- Episode no.: Season 4 Episode 6
- Directed by: Ferdinand Fairfax
- Original air date: 20 June 1993

Episode chronology
| ← Previous "Trouble at Totleigh Towers" | Next → — |

= The Ties That Bind (Jeeves and Wooster) =

"The Ties That Bind" is the sixth episode of the fourth series of the 1990s British comedy television series Jeeves and Wooster. It is also called "The Ex's Are Nearly Married Off". It first aired in the UK on on ITV.

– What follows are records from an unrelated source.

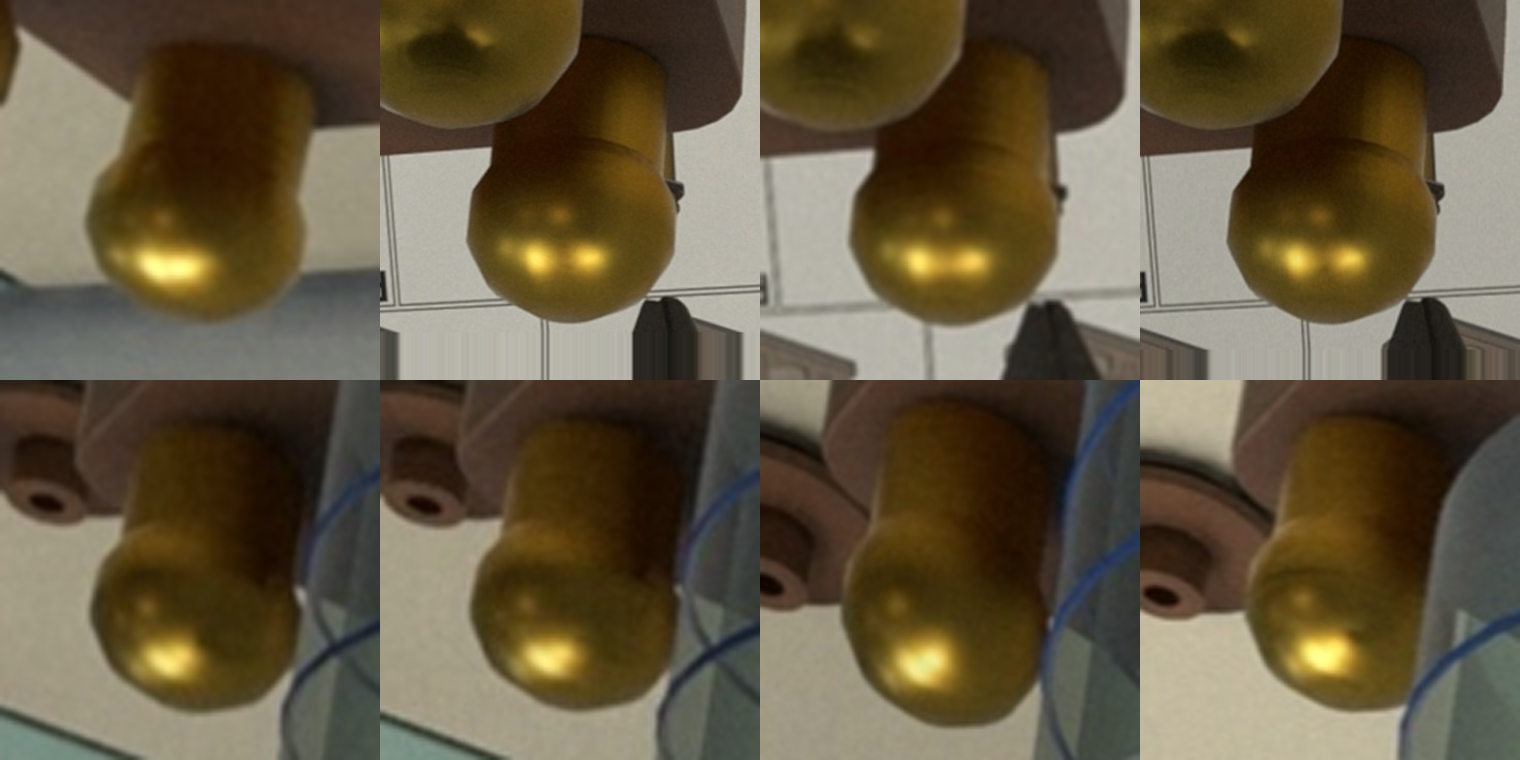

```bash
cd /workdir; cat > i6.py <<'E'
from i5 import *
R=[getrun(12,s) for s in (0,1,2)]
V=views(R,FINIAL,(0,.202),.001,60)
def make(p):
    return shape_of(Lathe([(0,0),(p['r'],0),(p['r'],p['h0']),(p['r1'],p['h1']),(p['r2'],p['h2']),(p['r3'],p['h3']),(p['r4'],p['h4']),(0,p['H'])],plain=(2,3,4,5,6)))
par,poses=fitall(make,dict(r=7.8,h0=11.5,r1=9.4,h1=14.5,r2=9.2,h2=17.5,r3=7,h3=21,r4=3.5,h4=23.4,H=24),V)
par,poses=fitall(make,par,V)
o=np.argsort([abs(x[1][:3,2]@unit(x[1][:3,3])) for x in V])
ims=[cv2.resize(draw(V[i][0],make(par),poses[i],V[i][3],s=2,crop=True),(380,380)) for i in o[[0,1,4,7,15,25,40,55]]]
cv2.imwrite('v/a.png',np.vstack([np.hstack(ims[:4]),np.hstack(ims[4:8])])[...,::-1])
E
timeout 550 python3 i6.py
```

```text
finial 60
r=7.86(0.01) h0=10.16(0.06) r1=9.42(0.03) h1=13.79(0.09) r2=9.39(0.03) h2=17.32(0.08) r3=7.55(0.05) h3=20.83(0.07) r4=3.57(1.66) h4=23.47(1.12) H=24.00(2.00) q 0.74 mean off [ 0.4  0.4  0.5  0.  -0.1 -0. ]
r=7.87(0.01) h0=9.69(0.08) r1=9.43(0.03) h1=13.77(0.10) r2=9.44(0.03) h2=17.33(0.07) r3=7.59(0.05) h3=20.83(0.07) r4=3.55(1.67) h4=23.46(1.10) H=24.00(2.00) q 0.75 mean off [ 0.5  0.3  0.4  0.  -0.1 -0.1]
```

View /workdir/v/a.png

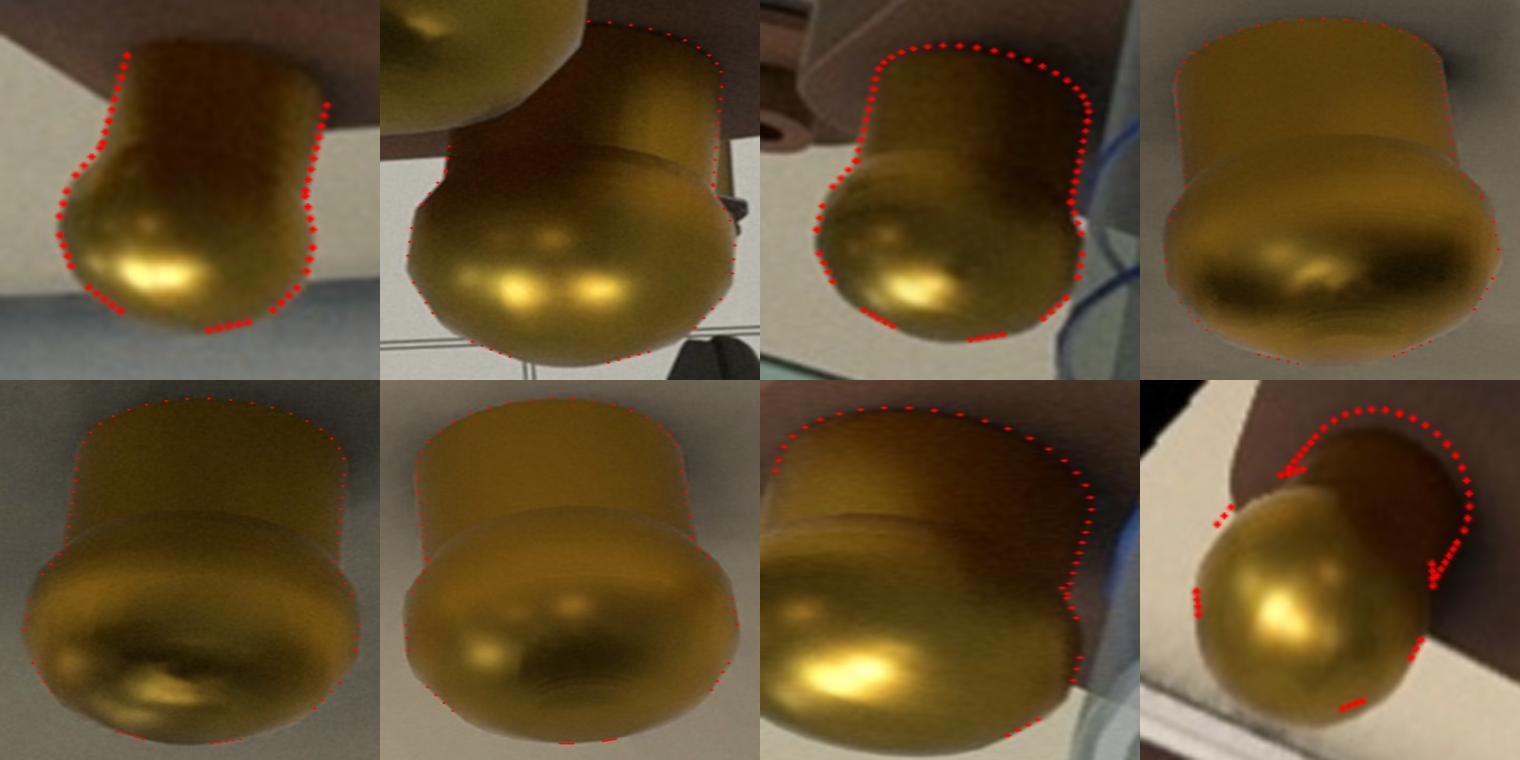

In the US, it was aired as the fourth episode of the third series of Jeeves and Wooster on Masterpiece Theatre, on 31 October 1993.

== Background ==
Adapted from Much Obliged, Jeeves.

==Cast==
- Bertie Wooster – Hugh Laurie
- Jeeves – Stephen Fry
- Aunt Agatha – Elizabeth Spriggs
- Roderick Spode – John Turner
- Sir Watkyn – John Woodnutt
- Tuppy Glossop – Robert Daws
- Madeline Bassett – Elizabeth Morton
- Florence Craye – Francesca Folan
- Ginger Winship – Julian Gartside
- Brinkley – Fred Evans
- Mrs McCorkadale – Selina Cadell
- Constable Oates – Sidney Livingstone
- Magnolia – Fiona Christie
- Butterfield – Preston Lockwood

==Plot==
Bertie's friend Ginger Winship is engaged to Florence Craye, who is making Ginger stand for Parliament. Ex-valet Brinkley hopes to sell confidential information about Ginger to his opponent in the election. Meanwhile, Tuppy Glossop hopes to make a fortune running "Plumbo Jumbo", a plumbing machine that unblocks pipes.